Louis Beauvette, circa 1930s
It was in the fall of 1918 when Louis Beauvette, an expert woodsman and occasional miner, came across rocks containing silver ore while hunting in the hills above Duncan Creek in the backwoods of the Yukon. He began tracing the rocks further uphill to find their source, but it grew cold and began to snow. He was forced to turn back, determined to return the following year.
Prospectors had long known that silver existed in the Yukon, but few had sought after it. There, gold was everything. It was not only worth more than silver but had more glamour as well. The Klondike Gold Rush was in full swing just ten years earlier and the discovery on Bonanza Creek in 1896 began a stampede that brought some 40,000 entrepreneurs to the ramshackled boomtown of Dawson City.
Like all booms, it did not last. First, gold was discovered in Nome, Alaska, and by the early 1900s, the largest gold deposits in the Klondike had begun to be picked clean. The rest of the stampeders were eventually drawn away to fight in World War I. For a time, copper mining responded to wartime demands, but this, too, tapered off when the war ended. The Yukon economy was on the verge of collapsing.
Luckily, a handful of men stuck around to keep searching the creek beds and hills for the next big find. They were in a relatively good position — Yukoners were becoming stampede-proof after too many false rumours, and there were far fewer prospectors around. The Duncan Creek area where Beauvette was waiting out the winter was nearly deserted.
Just as the snow cleared in early July, he heard that an investor named Fred Bradley was in the area to consider the Lookout Mountain property. Hoping to entice him with his own find, Beauvette quickly set off to claim his silver. He soon found the ore and tracked it to its source, where he collected samples and staked a claim. But as he approached the town of Mayo, he heard the whistle of a steamboat as it left for Dawson — he had missed Bradley by mere minutes.
Beauvette was in a bind — he needed his samples assayed, but he also wanted to prospect the hill more thoroughly before too many others heard about his find. He approached Jack Pickering, whose Lookout Mountain property Bradley had just turned down, and who was now quite broke. The two agreed to work together. Pickering would take the samples to Dawson and catch Bradley, and Beauvette would head back to the hill.
Pickering left on the next steamboat, but when he got to Dawson he was too late: Bradley was already gone. Pickering instead turned to the trusted Alfred Kirk Schellinger, an assayer for the Yukon Gold Company. Schellinger was so impressed with the samples — among the richest he had ever seen — that he packed some supplies and left with Pickering on the next steamboat back to Mayo.

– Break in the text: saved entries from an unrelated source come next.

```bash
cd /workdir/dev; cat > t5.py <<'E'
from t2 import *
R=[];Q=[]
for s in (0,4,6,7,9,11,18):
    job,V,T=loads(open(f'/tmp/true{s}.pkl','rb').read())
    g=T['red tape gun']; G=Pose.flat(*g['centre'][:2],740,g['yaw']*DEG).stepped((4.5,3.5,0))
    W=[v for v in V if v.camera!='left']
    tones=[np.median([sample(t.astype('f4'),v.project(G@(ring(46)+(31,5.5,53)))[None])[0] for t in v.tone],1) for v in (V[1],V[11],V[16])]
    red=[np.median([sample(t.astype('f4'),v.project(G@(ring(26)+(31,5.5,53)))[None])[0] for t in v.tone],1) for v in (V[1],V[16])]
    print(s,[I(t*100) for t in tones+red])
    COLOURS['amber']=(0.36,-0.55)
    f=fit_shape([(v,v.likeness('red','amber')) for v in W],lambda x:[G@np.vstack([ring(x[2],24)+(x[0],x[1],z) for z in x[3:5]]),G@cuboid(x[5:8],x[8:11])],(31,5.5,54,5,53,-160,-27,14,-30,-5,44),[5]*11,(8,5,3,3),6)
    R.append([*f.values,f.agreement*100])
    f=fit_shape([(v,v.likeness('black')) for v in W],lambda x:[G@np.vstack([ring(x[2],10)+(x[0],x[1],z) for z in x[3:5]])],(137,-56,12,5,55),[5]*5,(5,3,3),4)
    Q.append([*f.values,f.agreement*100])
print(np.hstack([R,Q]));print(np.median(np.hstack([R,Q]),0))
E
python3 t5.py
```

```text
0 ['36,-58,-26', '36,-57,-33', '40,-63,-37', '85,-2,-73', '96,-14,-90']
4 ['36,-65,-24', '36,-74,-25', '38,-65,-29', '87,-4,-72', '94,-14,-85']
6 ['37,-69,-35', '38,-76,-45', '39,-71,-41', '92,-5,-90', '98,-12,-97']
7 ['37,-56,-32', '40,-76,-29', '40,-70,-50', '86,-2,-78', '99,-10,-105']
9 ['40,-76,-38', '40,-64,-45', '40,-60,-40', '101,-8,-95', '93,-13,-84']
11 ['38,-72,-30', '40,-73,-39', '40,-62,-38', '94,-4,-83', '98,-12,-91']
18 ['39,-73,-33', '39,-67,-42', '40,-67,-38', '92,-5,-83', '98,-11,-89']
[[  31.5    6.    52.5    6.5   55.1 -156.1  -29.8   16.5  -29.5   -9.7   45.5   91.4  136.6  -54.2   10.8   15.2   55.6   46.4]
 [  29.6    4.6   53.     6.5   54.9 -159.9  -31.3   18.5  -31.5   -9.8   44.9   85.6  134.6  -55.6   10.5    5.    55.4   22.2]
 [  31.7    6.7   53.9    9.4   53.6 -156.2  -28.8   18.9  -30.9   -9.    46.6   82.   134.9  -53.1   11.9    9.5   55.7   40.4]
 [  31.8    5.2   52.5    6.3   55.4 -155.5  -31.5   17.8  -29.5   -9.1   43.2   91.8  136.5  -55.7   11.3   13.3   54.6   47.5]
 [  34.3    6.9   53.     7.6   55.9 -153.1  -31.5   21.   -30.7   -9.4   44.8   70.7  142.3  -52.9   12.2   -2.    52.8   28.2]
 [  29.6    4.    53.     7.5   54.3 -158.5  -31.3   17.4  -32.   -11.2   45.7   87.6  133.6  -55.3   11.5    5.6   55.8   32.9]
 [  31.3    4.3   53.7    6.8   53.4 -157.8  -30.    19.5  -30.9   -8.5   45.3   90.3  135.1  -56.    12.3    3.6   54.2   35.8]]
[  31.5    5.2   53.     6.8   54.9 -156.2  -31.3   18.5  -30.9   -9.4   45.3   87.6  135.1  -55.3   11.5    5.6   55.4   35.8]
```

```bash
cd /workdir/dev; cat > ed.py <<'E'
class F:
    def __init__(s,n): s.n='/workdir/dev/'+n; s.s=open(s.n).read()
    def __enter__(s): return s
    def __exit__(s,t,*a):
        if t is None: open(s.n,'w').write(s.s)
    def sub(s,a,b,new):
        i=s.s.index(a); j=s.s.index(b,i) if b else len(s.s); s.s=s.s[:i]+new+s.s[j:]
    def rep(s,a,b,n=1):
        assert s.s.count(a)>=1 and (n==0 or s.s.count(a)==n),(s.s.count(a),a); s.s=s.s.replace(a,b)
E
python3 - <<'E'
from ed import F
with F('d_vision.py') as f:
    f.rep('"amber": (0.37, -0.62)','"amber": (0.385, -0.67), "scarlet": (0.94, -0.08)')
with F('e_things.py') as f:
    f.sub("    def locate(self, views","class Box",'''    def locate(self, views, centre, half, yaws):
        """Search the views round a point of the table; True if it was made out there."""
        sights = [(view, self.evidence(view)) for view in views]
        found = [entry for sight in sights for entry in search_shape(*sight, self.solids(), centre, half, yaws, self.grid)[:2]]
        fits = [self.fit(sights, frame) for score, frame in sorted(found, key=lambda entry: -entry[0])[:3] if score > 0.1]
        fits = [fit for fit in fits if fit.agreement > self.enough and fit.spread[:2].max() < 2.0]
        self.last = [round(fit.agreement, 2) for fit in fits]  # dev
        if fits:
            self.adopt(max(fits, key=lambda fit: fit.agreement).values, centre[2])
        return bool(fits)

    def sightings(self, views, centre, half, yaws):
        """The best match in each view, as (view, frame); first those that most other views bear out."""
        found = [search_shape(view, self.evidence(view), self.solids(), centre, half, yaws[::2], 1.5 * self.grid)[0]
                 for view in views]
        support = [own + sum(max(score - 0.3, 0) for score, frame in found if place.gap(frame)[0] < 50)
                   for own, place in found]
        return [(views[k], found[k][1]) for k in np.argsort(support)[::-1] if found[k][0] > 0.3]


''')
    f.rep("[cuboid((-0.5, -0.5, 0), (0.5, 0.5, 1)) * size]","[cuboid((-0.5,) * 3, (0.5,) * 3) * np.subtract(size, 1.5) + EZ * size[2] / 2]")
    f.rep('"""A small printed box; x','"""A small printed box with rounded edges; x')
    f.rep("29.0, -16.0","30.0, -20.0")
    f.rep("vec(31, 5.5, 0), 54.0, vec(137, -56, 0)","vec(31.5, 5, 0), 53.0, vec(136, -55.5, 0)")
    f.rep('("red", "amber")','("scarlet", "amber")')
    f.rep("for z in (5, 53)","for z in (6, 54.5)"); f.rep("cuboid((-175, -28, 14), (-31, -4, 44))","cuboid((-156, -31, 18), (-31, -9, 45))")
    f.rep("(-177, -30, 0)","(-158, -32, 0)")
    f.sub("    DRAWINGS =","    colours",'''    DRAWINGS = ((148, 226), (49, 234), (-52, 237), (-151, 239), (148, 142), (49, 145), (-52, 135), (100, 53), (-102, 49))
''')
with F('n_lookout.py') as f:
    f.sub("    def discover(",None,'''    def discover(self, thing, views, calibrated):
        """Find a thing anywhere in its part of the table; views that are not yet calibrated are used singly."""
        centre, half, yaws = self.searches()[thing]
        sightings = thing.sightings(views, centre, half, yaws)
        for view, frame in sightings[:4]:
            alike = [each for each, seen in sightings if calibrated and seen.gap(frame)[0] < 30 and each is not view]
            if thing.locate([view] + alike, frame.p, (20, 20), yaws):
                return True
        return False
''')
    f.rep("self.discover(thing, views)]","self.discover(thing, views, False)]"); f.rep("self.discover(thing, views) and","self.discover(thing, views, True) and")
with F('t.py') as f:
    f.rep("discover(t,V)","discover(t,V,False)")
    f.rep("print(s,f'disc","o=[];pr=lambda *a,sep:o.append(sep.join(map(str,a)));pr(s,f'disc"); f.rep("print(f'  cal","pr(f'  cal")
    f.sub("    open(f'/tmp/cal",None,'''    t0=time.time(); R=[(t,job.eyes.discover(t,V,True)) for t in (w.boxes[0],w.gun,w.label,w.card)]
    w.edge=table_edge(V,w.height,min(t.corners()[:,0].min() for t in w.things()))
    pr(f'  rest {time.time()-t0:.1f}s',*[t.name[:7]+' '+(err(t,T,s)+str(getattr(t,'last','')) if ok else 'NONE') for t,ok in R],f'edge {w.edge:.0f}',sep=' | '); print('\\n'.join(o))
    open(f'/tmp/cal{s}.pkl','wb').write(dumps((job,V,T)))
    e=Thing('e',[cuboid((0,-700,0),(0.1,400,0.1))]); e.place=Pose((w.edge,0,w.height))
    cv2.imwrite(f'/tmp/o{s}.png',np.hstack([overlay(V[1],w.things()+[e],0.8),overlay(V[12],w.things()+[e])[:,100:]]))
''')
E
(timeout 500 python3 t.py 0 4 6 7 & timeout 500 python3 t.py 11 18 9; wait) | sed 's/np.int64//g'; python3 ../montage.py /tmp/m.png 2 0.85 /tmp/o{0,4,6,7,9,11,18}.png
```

They were now a party of three.
Meanwhile, Beauvette had enlisted James Anderson, an experienced miner and a colleague of Pickering’s, to help him prospect the hill. When everyone met up in Mayo, they had become a party of four. One more man was required. Together, they hired the eccentric “Pegleg Scotty” Mowatt and his two-horse team to carry supplies up the hill in one of Pickering’s wagons.
Finally, after a brief incident in which one of the horses left camp during the night and Mowatt set off on wooden leg to find it, all five men stood together on top of Beauvette’s hill. Schellinger surveyed the area, and Beauvette and Anderson prospected more thoroughly, finding another silver vein. Together, on July 29, they staked and claimed the hilltop. There were six claims among them, including Beauvette’s original Roulette claim — a nod to prospecting’s gambling spirit. Following his lead, Pickering named the spot after another gambling game: Keno.
Schellinger returned to his office in Dawson to assay the silver and to sell the claims to Yukon Gold on behalf of the entire party. A rush to Keno Hill followed; the next year over 600 claims were filed and over 100 men were employed on the Yukon Gold property. The town of Keno City was settled and by the middle of the 1920s, the Keno mines had brought the once-flagging Yukon economy back to life.